Lesson Plan - One

Introduction to the “Nanoworld
Lesson One

3.1.10 Unifying Themes

D. Apply scale as a way of relating concepts and ideas to one another by some measure.
* Apply dimensional analysis and scale as a ratio.
* Convert one scale to another.
E. Describe patterns of change in nature, physical and man made systems.
* Describe how science and tech concepts are used to solve practical problems (e.g., momentum, gravity, tectonics, cell theory, evolutionary theory, atomic theory, theory of relativity, germ theory, heliocent-rism, gas laws).

3.2.10 Inquiry and Design

A. Apply knowledge and understanding about the nature of scientific and technological knowledge.
* Compare and contrast scientific theories and beliefs.
* Know that science uses both direct and indirect observation means to study the world and the universe.
* Integrate new information into existing theories and explain implied results.

3.3.10 Biological Sciences

* Explain the structural and functional similarities and differences found among living things.
* Identify and characterize major life forms according to their placement in existing classification groups.
* Explain the relationship between structure and function at the molecular and cellular levels.

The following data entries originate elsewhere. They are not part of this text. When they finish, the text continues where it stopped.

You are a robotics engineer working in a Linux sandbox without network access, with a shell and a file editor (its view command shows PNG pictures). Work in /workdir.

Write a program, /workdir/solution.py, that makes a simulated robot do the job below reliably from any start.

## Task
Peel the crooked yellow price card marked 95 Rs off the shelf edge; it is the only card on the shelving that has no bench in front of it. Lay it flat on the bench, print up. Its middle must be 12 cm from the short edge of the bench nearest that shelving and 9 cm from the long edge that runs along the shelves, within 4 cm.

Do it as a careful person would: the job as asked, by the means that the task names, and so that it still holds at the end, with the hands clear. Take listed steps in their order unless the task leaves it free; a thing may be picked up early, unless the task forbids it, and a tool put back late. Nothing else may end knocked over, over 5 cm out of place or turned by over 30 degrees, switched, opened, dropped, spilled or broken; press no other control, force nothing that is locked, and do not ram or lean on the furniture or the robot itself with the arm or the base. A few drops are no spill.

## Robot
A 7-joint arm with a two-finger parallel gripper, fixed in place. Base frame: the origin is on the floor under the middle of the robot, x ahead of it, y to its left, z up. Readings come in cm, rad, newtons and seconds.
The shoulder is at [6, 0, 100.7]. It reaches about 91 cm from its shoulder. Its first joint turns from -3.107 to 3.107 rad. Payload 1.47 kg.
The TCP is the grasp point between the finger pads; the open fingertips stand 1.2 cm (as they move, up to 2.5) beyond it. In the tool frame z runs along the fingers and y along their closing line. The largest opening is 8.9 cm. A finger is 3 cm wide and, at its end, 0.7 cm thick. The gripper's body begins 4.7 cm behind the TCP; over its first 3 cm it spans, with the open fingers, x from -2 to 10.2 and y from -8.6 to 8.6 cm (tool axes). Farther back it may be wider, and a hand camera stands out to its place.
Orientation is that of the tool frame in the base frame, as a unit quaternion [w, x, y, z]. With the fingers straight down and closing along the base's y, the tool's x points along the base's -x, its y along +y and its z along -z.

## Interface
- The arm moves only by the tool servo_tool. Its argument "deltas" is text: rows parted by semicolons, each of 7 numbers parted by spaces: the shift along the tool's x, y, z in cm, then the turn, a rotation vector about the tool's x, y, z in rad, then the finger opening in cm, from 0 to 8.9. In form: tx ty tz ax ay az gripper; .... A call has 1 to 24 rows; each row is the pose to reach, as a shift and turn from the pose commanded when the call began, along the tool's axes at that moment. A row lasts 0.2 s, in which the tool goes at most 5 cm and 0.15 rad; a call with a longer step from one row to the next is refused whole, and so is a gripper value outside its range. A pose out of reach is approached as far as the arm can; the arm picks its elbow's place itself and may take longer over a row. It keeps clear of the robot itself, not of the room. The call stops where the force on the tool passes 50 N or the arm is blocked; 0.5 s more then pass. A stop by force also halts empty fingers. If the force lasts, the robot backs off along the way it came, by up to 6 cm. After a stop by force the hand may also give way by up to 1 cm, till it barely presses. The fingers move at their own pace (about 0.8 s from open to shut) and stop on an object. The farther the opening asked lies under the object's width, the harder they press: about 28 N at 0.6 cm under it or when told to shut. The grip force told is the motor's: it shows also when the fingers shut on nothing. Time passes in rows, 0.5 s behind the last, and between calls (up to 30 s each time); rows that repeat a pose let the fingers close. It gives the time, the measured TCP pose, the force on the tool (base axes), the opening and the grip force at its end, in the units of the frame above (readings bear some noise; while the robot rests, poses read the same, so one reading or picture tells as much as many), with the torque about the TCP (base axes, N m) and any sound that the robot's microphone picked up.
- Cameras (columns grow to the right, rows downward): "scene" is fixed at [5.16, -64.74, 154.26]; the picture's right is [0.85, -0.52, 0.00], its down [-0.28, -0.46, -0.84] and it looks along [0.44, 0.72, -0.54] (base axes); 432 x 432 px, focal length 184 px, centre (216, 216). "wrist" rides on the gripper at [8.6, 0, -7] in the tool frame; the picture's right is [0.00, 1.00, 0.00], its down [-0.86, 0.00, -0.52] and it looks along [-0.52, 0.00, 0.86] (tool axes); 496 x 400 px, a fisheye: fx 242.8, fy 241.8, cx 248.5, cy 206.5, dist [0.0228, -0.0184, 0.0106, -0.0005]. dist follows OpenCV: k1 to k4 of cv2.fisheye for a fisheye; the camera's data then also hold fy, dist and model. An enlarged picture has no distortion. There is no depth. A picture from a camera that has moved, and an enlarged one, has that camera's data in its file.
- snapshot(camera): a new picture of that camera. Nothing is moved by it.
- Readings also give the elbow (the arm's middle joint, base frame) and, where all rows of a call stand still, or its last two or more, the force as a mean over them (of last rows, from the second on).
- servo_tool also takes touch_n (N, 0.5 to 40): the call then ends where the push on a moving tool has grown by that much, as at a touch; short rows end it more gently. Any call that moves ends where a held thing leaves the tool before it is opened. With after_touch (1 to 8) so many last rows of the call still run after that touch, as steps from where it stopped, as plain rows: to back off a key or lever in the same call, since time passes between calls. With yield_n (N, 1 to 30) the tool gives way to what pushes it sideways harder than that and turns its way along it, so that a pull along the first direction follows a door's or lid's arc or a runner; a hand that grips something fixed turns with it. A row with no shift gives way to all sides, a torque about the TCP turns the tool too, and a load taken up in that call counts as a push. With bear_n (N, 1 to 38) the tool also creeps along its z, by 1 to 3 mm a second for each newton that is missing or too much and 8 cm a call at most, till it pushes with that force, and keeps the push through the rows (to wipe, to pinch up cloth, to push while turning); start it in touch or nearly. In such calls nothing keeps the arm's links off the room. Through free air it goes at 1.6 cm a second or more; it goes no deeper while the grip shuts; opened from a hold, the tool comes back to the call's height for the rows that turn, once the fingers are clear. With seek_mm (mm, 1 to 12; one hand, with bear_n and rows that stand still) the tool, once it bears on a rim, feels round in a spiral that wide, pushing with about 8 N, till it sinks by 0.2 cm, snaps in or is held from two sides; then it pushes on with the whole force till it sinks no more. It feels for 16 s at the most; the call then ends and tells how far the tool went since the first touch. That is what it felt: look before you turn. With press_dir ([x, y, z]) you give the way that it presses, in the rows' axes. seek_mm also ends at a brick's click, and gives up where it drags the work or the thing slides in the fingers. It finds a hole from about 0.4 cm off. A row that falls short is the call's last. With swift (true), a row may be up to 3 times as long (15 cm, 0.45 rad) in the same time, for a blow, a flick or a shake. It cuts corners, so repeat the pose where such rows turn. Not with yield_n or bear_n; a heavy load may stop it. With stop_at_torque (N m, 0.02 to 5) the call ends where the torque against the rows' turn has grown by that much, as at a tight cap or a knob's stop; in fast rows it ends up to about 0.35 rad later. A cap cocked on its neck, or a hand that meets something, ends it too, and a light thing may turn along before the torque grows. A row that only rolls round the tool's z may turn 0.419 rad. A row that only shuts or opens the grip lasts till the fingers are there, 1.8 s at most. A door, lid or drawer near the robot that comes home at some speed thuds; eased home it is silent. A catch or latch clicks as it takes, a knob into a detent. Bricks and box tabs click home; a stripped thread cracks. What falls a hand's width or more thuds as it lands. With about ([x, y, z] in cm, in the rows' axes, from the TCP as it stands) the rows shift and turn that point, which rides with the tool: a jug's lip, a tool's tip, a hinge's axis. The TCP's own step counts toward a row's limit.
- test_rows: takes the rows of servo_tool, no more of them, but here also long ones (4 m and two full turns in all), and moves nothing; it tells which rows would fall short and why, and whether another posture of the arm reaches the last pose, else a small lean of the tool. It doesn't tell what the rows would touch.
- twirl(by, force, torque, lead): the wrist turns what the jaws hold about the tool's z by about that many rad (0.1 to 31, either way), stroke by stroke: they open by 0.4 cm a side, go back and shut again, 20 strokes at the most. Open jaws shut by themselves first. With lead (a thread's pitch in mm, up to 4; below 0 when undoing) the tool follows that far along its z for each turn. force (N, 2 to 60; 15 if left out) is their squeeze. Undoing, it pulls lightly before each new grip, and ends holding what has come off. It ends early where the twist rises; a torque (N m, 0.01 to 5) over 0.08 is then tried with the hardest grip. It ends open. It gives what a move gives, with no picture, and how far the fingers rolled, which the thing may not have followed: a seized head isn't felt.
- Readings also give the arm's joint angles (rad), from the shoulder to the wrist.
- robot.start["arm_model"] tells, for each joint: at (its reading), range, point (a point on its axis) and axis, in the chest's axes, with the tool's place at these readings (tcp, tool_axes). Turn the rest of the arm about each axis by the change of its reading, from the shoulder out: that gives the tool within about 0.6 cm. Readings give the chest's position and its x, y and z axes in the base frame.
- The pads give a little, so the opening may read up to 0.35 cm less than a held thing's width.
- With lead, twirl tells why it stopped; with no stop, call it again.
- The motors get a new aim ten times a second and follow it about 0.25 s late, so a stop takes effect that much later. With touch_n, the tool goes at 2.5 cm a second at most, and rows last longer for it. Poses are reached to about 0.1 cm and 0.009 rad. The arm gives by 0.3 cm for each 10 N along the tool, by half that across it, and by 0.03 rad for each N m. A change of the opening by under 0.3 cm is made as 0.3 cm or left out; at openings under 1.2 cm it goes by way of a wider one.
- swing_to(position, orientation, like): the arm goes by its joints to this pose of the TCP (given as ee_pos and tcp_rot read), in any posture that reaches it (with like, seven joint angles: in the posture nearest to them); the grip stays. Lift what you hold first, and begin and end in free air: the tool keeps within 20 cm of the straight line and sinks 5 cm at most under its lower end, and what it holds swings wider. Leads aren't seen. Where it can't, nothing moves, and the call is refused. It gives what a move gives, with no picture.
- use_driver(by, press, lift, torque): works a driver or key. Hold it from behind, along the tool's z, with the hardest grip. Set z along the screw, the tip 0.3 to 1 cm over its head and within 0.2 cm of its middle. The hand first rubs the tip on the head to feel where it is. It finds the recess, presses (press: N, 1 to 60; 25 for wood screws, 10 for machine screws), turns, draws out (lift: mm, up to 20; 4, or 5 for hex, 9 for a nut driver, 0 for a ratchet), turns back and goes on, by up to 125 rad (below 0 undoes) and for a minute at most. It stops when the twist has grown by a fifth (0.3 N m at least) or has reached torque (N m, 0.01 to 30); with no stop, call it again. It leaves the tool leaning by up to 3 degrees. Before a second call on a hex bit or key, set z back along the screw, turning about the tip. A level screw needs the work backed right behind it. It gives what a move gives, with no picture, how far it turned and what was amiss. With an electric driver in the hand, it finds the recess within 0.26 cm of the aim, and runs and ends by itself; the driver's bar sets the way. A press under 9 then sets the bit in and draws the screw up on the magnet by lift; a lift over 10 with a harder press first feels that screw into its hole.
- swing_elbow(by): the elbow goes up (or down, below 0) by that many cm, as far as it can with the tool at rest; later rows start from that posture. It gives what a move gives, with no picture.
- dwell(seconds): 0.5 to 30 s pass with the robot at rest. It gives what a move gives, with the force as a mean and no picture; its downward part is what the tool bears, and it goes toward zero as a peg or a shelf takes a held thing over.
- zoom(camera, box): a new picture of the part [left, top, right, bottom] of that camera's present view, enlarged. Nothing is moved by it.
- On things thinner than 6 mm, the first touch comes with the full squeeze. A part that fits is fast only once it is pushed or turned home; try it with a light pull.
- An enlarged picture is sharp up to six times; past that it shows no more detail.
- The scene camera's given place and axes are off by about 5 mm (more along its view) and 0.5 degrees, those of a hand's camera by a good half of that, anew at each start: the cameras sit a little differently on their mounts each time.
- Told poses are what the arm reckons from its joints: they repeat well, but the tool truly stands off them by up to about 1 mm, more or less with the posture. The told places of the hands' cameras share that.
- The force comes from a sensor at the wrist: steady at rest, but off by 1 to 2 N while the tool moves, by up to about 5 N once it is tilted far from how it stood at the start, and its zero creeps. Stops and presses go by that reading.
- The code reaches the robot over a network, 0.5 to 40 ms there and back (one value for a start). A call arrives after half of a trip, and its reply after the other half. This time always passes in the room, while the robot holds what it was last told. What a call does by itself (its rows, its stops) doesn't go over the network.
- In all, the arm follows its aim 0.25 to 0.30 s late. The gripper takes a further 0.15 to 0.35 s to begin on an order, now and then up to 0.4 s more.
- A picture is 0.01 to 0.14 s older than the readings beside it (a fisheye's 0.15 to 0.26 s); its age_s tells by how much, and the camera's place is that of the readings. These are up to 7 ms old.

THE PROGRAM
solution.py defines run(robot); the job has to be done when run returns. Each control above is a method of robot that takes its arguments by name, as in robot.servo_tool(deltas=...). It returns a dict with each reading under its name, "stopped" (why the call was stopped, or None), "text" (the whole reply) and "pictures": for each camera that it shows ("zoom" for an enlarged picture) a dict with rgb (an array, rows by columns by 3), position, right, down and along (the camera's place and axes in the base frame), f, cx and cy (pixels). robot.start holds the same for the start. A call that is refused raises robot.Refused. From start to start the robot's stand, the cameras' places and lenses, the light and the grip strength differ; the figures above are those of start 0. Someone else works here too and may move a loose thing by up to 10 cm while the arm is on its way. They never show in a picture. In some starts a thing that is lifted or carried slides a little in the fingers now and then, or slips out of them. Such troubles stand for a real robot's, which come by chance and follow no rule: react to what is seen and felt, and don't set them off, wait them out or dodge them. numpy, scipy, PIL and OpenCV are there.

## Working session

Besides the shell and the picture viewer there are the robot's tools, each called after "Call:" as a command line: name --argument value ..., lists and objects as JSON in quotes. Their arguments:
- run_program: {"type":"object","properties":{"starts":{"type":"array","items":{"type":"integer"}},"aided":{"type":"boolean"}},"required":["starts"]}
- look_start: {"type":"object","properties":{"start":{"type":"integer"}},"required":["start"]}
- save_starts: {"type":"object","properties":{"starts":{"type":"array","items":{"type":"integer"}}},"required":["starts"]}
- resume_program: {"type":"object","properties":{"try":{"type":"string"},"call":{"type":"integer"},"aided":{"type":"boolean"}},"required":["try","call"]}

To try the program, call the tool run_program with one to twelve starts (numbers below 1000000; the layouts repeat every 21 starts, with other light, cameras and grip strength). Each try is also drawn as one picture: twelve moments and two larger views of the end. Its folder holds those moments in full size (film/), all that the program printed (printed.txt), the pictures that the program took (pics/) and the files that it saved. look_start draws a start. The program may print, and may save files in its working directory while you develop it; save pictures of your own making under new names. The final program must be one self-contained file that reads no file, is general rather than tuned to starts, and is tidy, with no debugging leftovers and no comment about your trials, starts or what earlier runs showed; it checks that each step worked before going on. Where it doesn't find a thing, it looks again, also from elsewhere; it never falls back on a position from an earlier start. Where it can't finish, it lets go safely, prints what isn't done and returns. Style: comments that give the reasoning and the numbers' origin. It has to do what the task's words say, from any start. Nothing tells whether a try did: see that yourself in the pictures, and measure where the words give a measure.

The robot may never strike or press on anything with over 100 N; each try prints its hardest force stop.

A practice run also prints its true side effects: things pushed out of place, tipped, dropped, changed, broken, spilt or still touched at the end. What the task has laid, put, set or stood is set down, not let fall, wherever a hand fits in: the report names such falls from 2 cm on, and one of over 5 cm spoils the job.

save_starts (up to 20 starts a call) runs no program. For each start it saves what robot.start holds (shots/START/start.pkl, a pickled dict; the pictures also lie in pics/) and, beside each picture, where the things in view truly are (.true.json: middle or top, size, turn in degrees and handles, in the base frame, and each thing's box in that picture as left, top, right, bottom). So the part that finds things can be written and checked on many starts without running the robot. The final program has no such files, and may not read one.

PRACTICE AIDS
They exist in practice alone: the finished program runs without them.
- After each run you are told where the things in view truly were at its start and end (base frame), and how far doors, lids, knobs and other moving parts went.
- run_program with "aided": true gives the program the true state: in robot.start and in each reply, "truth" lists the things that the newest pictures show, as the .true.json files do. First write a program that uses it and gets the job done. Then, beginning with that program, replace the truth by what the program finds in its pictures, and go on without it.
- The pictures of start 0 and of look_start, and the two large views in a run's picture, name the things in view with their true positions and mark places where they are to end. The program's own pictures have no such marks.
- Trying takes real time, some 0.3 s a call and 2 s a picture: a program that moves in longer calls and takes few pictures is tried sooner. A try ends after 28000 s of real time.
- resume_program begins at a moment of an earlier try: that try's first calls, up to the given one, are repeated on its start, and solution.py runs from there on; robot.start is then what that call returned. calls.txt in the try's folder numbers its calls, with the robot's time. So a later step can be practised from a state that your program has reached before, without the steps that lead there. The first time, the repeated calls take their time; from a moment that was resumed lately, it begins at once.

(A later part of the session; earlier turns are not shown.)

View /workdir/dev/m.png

There is a common belief that parallel worlds are coexisting with, but unaware of each other….


The truth is there are “dimensions” that coexist, but WE are not aware of at least one –this dimension “very small” -and the different laws that govern that dimension (such as the relatively absence “law of gravity.” That truth maybe expressed by the introduction of a brilliant television show from the “early years” of television when everything was see in black and white. This show was called the Twilight Zone. (http://www.youtube.com/watch?v=bhKiqo-nqm0&feature=related)

These, very real parallel worlds are a matter of size. While you might be aware of an ant on the sidewalk, is this ant aware of you? If an ant were able to “see” the same way as we do, could it observe at nanoscale level (one nanometer is 10 hydrogen atoms side by side).

While you might be aware of the sun and the stars, you think they are aware of you? In nanotechnology we enter a world of size so small, in which we cannot see individual atoms, but using special devices we can “see” and even move atoms into two dimensional shapes, such as this famous electron microscope photo revels. The atoms are in “false color”, as when we use electrons to see, a black and white image is produced. Color is added at the discretion of the individual to enhance the information in the photograph.

This IBM logo was done using an STM. (A Scanning Tunneling Microscope is a powerful tool for viewing surfaces at the atomic level.) For STM, good resolution is considered to be 0.1 nm lateral resolution and 0.01 nm depth resolution. (Ensure students understand “resolution vs. magnification, using low and high resolution photographs.)


(At this point do one-“billionth” dilution experiment with water, food color, 9 small paper cups per group, and plastic 1 mL pipettes).

Engage the students with estimating how big a container would be needed to hold a billion grains of salt. (Bathtub would be the right container).

Present following dilution chart on lab worksheet to class for group lab:


Student Dilution to 1 billionthMaterials:
Food coloring.
10 test tubes and racks or white paper cups per student group.
1 mL pipettes

Other material, such as paper towels as required.


Have the students’ use 0.1 and 0.01 nm and express the numbers using words (1/10th and 1/100th nanometers) so they “see” how SEM can observe individual atoms.

Transmission electron microscopy (TEM) is a microscopy technique whereby a beam of electrons is transmitted through an ultra thin specimen, interacting with the specimen as it passes through it. An image is formed from the electrons transmitted through the specimen, magnified and focused by an objective lens and appears on an imaging screen, a fluorescent screen in most TEMs, plus a monitor, or on a layer of photographic film.

Play the video, Powers of 10, that helps explain the relative order of sizes.
Point out to the students there are nanometer sized, self-organized molecules that can have a major impact on living organisms.

One example are the phages, which “prey” on specific cells. HIV is an example of the “bad” phages, which attack the T4 cell vital to our immune system. Other phages, such as a T2 attack bacteria like Escherichia coli (E. coli) and have been used for over 60 years as an alternative to antibiotics.

These “good” phages are seen as a possible therapy against multi-drug resistant strains of many bacteria in medical therapies. Bacteriophages are much smaller than the bacteria they destroy - usually between 20 and 200 nm in size.

(Homework: sent students home with strip [roll] of paper lined every meter [for nine meters], representing powers of ten, a package of small pictures of various objects that would fit on the strip of paper with pictures to be placed on the strip in the appropriate places, and some sort of fastening device that the could use securely fasten said pictures.)